The methodology you’re currently working on should help municipalities. What aims does it have in mind?
I’m working on a methodology with my colleagues from the Sustainability and Circularity Institute, Dominika Tóthová and Eduard Bakoš. Our aim is to motivate, educate, and inform citizens in the field of waste sorting. The methodology should serve especially small municipalities as a tool to find simple solutions and ways to motivate their citizens to sort waste more.
Why do you think it’s difficult for municipalities to motivate citizens to sort waste?
Because Czech citizens already sort a big amount of waste. The Czech Republic is one of the countries with the highest waste sorting rates in the EU. From my point of view, the bigger problem is that we’re not able to process certain fractions of the sorted waste, and there are no facilities that would allow us to do so. Also, if citizens really knew what to sort and what not to sort, what can be recycled and what can’t, it would help. There would be a smaller proportion of ‘rejects’ - waste from sorted waste that cannot be processed or otherwise used - in the sorted waste bins. These are the issues we’re addressing in the project Centre of Environmental Research – Waste Management, Circular Economy, and Environmental Security, for which I am the principal investigator for MU. The centre, consisting of a consortium of eight research organisations and universities, is focused on researching thematic areas related to the transition of the Czech Republic from a linear to a circular economic model.

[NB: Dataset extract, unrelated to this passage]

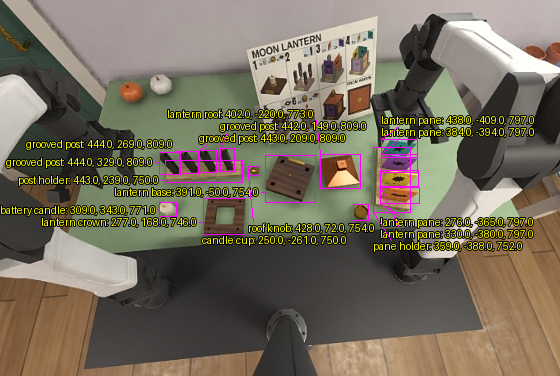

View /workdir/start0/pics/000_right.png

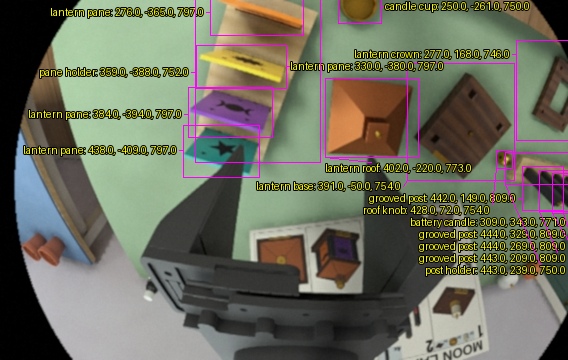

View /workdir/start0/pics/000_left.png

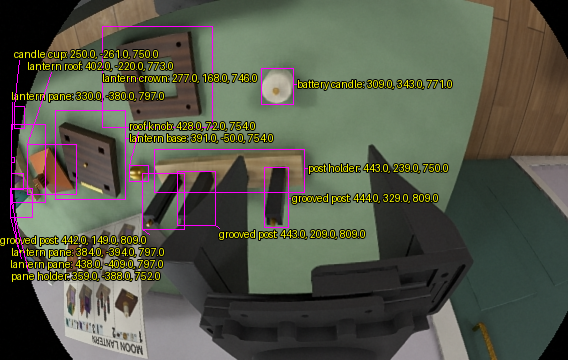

The project Analysis of the Potential of the South Moravian Region in Relation to the Circular Economy (TL01000305) was co-financed with state support from the Technology Agency of the Czech Republic under the ÉTA Programme.
The project Centre of Environmental Research – Waste Management, Circular Economy and Environmental Security (SS02030008) is co-financed with state support from the Technology Agency of the Czech Republic under the Environment for Life Programme.